「什麼時候呢?」拉里對她合作的態度大感吃驚。

警覺到自己犯下技術性錯誤的母親,小心翼翼地放下《印度拉傑普塔納簡易食譜》。

「我想比較明智的做法是,你先去,親愛的,把一切安排好,然後寫信告訴我那裡好不好,我們再全部跟去。」她很聰明地說。

拉里惡狠狠地瞪她一眼。

「上次我建議去西班牙,你就說同樣的話,」他提醒她,「害我在塞維利亞苦等兩個月,你卻啥事都不做,只給我寫一些又臭又長的信,嘮叨下水道和飲水問題,好像我是市政府的小職員似的。不行,如果我們決定去希臘,就大家一起去。」

「你太誇大其詞了,拉里,」母親可憐兮兮地說,「而且,我不能就這樣一走了之,我得安排安排這棟房子。」

「安排?安排什麼?賣掉嘛。」

「我不能這麼做,親愛的。」母親十分震驚。

「為什麼不能?」

「因為我才買的啊。」

「那就趁房子還沒變舊以前快脫手。」

「別說笑了,親愛的,」母親的語氣很堅決,「不可能的,瘋子才會做這種事。」

於是,我們賣掉房子,像一群移棲的燕子,逃離了英格蘭陰沉的夏天。

我們的行囊很簡單,每個人都只攜帶幾樣生活必需品。通過海關開啟行李檢查時,每一件行李都明顯代表主人的個性與興趣。瑪戈的皮箱塞滿各種透明衣裳、三本減肥書和一堆小瓶小罐——每一瓶都裝著一種保證根除青春痘的萬靈藥。萊斯利的木箱裝了兩件連身工作褲、一條長褲;長褲裡包著兩支連發手槍、一支空氣槍、一本名叫《如何修理你自己的槍》的書,還有一大瓶會漏的油。拉里帶著兩大箱的書和一小手提袋的衣服。媽媽的行李極有條理地平均裝著衣服、食譜和園藝指南。我只帶了幾樣我認為可以寬解長途旅程無聊的東西:四本自然史書籍、一張捕蝶網、一條狗和一個果醬瓶子——瓶裡裝滿隨時有可能變成蛹的毛毛蟲。根據我們的標準,每個人都已全副武裝,可以就此遠離溼嗒嗒的英格蘭海岸。

法國在雨中顯得黯淡而哀愁,瑞士像一塊聖誕節蛋糕,義大利熱鬧喧譁又臭哄哄。它們都一閃即逝,只留下混亂的記憶。那艘小小的船,噗噗噗地駛過義大利的高跟靴底,航進月光返照的海洋。當我們在燠熱的船艙裡熟睡之際,船兒便在那片被月光擦拭得晶晶亮的大水之上,越過某條隱形的分界線,進入希臘明亮如鏡的世界。改變的感覺慢慢滲進我們體內,於是我們在晨曦中醒來,帶著心悸登上甲板。

海洋在曙光下舉起一波波平滑的藍色肌肉,航跡溫和地在我們身後捲起泡沫,好似一隻白孔雀的長尾巴,鑲著無數閃閃發光的泡沫。蒼白的天空在東邊的地平線上抹上一片黃,前方躺著一小撮巧克力色的陸地,裹在氤氳裡,底層鑲著一圈泡沫,它就是科孚島。我們眯著眼睛,想分辨出那些山脈的形狀,尋找其間的山谷、山巒、溪谷與海灘,但它們只是個剪影。

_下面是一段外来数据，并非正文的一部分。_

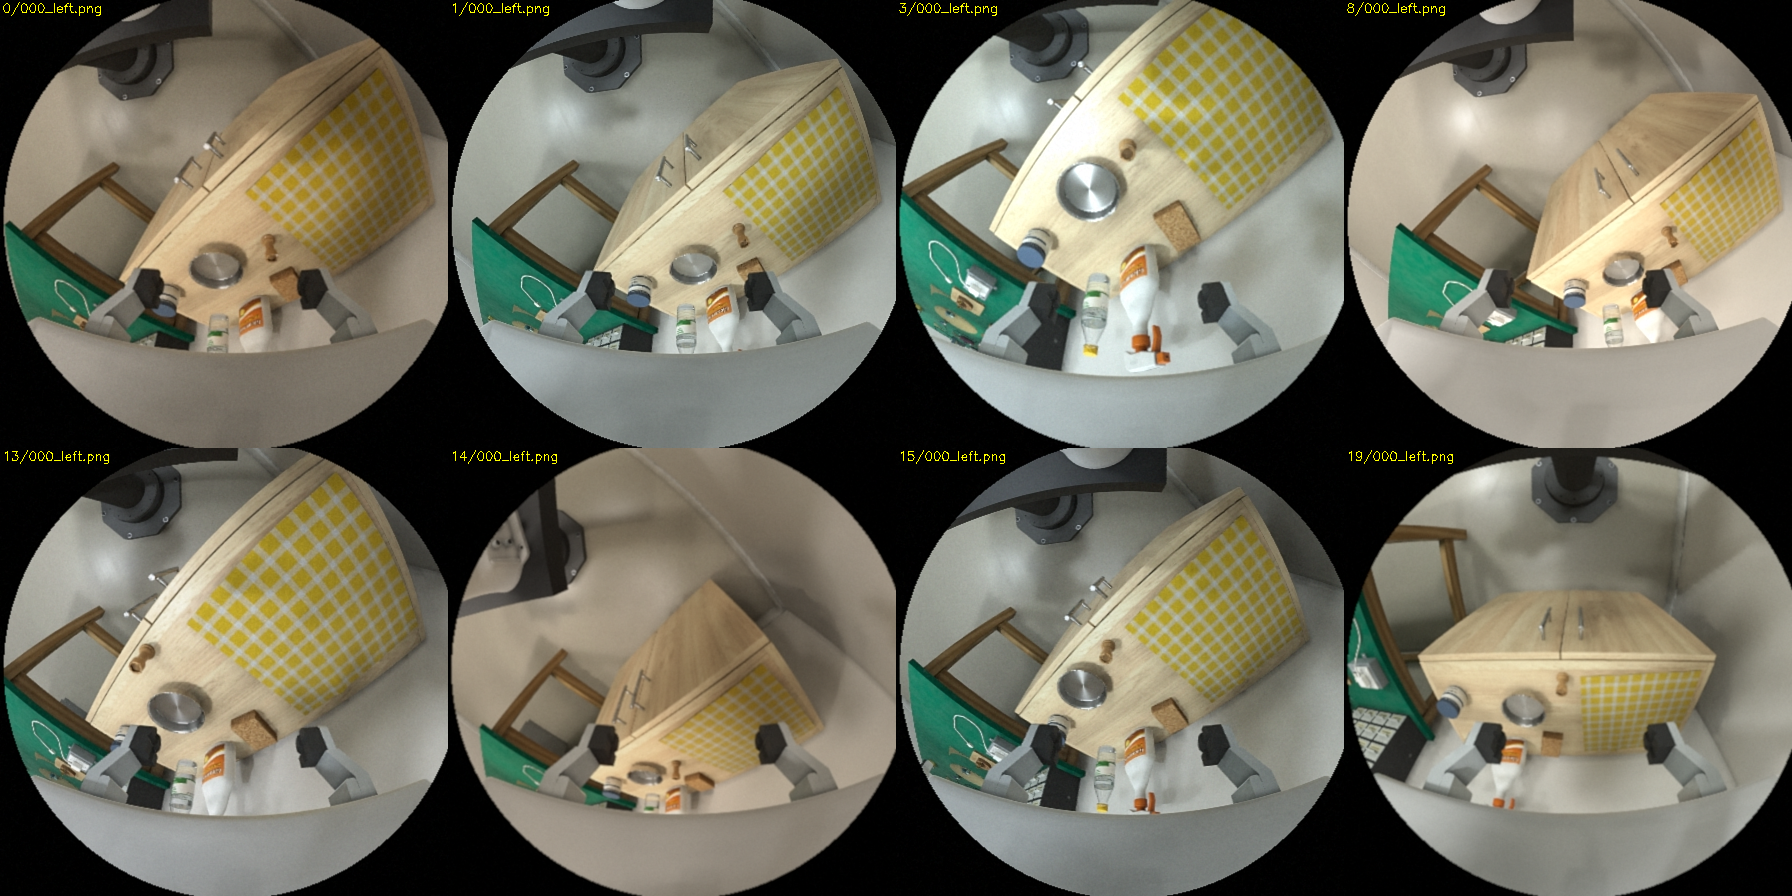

霎時,太陽蹦出地平線,天空變成有如松鴉的眼睛,彩釉般平滑的藍。無盡而嚴密的海浪一瞬間著了火,燃燒成帶著綠色斑點的帝王深紫。氤氳迅速上升,像好多條柔軟的綵帶。小島出現在眼前,山巒像是蓋著一條皺皺的棕色毯子,正在沉睡,毯子的折隙間染著橄欖樹林的綠。沿著海岸蜿蜒著白如象牙的海灘,其間是用鮮豔的金色、紅色與白色岩石蓋得趔趔趄趄的城鎮。我們繞過山邊的海岬,一擎赭紅色的懸崖底部被切割成一連串巨大的巖洞,黑色的海浪溫柔地推送小船駛進這些巨洞的嘴裡,海浪飢渴地拍上岩石,在碎裂的剎那間發出嘶嘶聲。環繞海岬之後,山巒漸遠,小島地形緩緩下降,橄欖樹泛著如珍珠光澤的銀及綠,其間不時夾雜一株黑柏,對天伸出一根充滿警示的手指。海灣裡的淺水是一片蝴蝶藍,就連船上的引擎聲也掩蓋不住自海岸上傳來的微弱的厲聲合唱——那銳利的、頌讚凱旋的蟬鳴。